The Mitigant: Because Turtle LPs deposit stablecoins rather than native HYPE, and the vault hedges its position using liquid perpetuals and Pendle markets, LP exit liquidity is governed by secondary market depth (Hyperliquid perps & Pendle AMMs), completely bypassing Nunchi's native administrative lockup queues.
4. The Revenue Profile
This facility generates returns from four distinct, non-correlated sources:
A. Yield Arb Spread
Cash profit from selling YTs to retail speculators at a premium via Pendle.
8% to 15%
B. Market Making Fees
Spread capture from acting as the counterparty on the Nunchi Yield Exchange.
5% to 12%
C. Funding Rates
Earnings from holding the short-leg of the HYPE basis trade.
Variable (Market Dependent)
D. cHIPs Allocation
A dedicated allocation of Nunchi protocol points reserved solely for Turtle LPs.
Long-term protocol upside
Target Blended APY: 15% - 25%+ (Net of hedging costs).
5. Risk Analysis & Mitigations
1. Basis Risk & Funding Rates
The Risk: To maintain delta-neutrality on the HYPE bond, the vault holds a Short HYPE-PERP position. If funding rates turn deeply negative, the vault pays funding.
The Mitigant: The vault dynamically manages the size of the basis trade. If the cost of the hedge exceeds the premium captured from selling YTs on Pendle, the vault unwinds the position and reallocates capital to Strategy B (Market Making).
2. Smart Contract & TEE Risk
The Risk: Standard DeFi contract exploits or TEE side-channel attacks.
The Mitigant: Nunchi separates off-chain execution from on-chain settlement. Matching is done inside AWS Nitro Enclaves, backed by cryptographic attestations. On-chain contracts rely on strict "Bouncer" logic that guarantees solvency and mathematically bounds maximum daily drawdown to 2.5% of TVL.
3. Impermanent Loss (Pendle AMM)
The Risk: Temporary divergence in PT/SY pricing.
The Mitigant: PT-nHYPE and SY-nHYPE converge to exactly 1:1 at maturity.

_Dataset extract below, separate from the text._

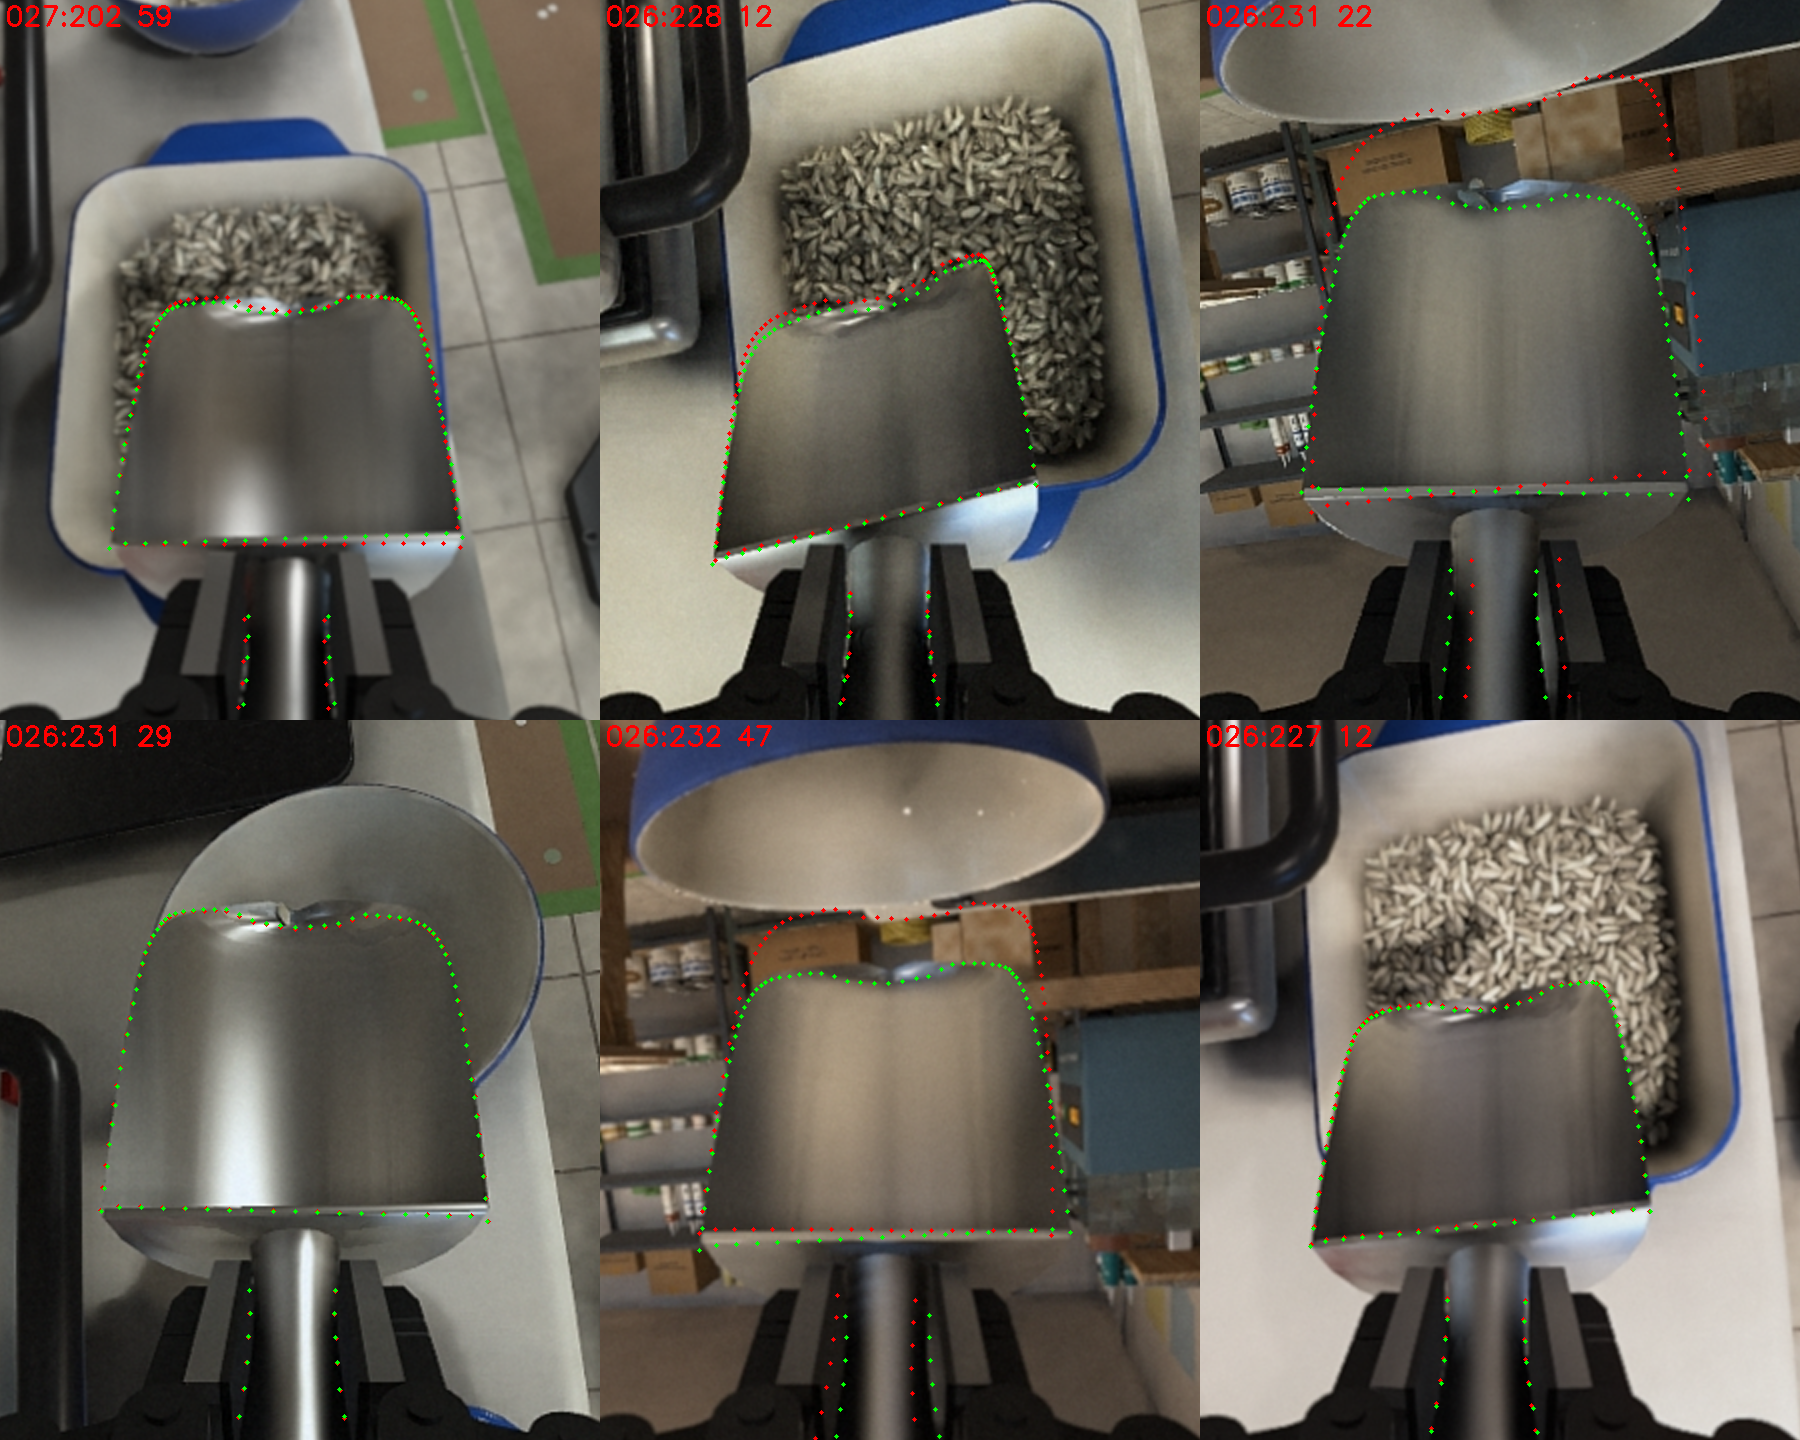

Pendle’s V2 AMM is designed specifically to minimize residual IL for yield-bearing assets.
Key Takeaways
The Nunchi Stablecoin Vault represents a rare opportunity to capture the lucrative yields of early-stage protocol deployment and retail point-speculation without taking directional crypto exposure.
By utilizing a basis strategy to solve the HIP-3 bootstrapping phase, and a TEE-backed market maker to capture exchange spreads, this facility offers institutional-grade risk management applied to highly unoptimized DeFi yields.